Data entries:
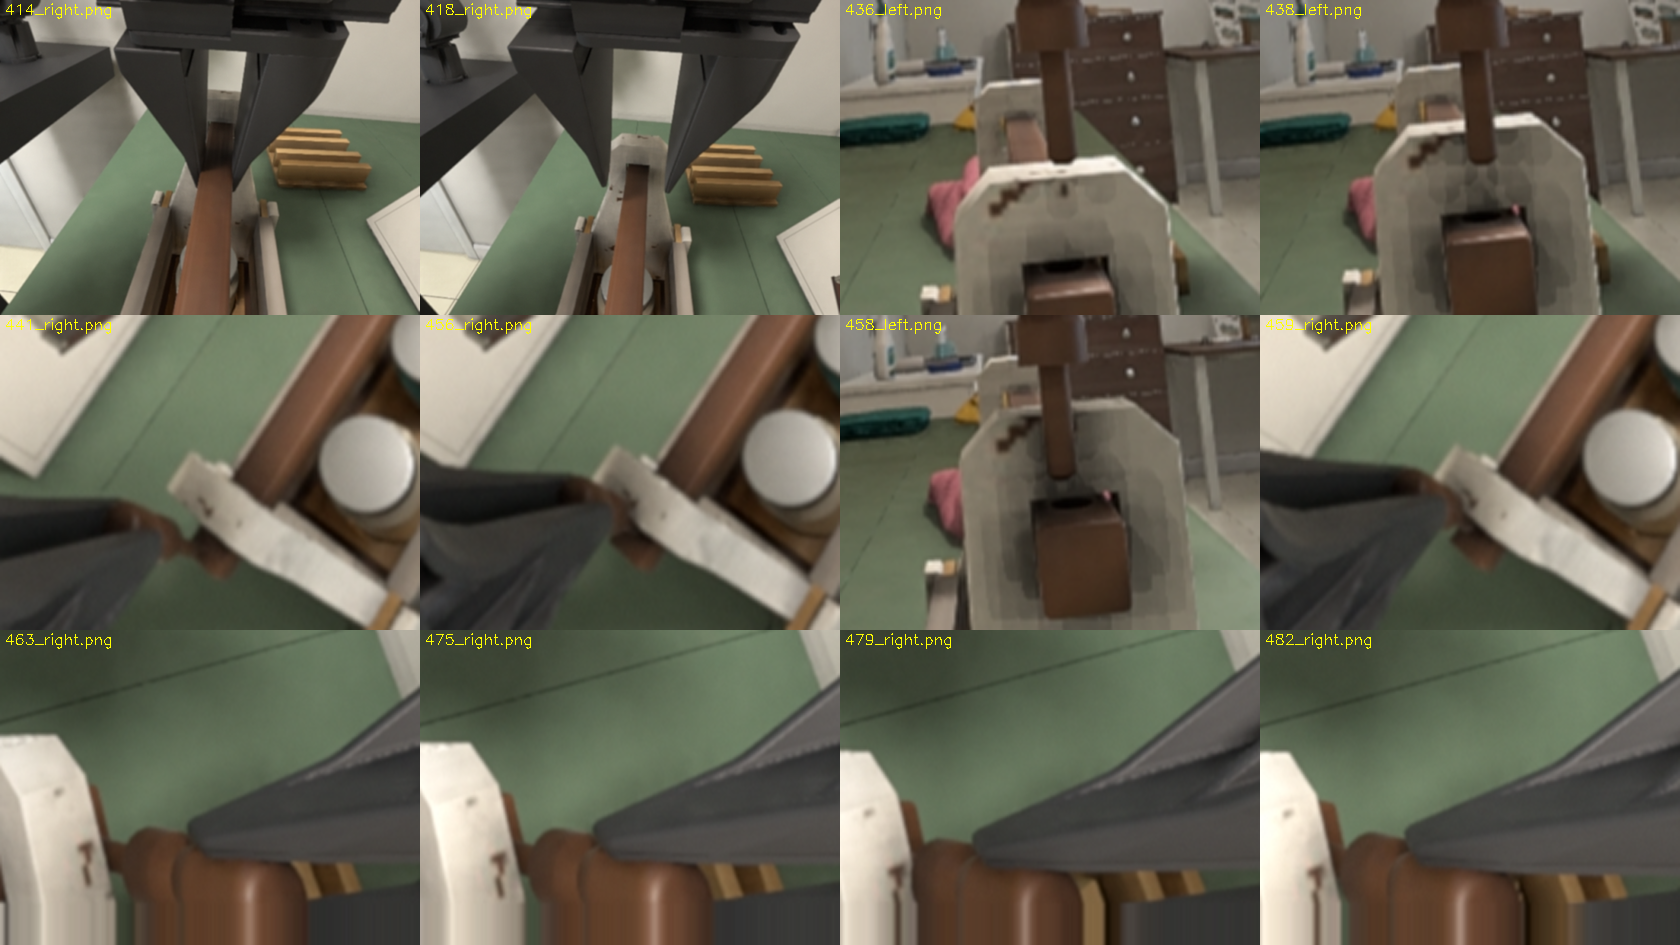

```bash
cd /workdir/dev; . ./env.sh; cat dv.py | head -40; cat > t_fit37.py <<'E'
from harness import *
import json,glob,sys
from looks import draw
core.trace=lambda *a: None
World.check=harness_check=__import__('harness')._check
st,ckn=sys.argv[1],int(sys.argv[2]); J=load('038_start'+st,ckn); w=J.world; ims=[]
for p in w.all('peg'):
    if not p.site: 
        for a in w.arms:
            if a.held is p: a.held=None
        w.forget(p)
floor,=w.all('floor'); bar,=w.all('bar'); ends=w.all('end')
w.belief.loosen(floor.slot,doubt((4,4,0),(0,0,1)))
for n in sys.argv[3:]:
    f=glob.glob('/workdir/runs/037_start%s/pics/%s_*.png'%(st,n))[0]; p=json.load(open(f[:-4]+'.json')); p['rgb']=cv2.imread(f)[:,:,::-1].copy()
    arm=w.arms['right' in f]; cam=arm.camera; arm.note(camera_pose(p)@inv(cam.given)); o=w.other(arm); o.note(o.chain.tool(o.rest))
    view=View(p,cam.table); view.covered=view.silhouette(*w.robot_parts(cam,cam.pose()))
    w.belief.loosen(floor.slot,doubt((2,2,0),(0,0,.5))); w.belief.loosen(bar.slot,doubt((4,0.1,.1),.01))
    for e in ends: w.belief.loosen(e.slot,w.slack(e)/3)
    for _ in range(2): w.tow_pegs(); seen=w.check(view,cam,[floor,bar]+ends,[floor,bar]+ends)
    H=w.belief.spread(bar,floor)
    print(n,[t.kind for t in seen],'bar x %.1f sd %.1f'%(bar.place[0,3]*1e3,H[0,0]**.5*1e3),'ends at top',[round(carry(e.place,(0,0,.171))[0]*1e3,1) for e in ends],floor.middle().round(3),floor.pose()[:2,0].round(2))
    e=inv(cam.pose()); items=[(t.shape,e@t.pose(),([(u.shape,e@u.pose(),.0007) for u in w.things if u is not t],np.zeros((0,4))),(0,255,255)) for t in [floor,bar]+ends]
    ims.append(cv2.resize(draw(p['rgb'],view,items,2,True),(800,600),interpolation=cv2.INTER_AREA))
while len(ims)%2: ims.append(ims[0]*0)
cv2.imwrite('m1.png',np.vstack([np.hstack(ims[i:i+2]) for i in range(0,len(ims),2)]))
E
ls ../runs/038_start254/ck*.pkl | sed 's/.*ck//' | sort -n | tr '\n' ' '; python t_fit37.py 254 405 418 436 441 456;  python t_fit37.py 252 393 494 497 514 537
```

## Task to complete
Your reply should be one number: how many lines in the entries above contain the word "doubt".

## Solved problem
2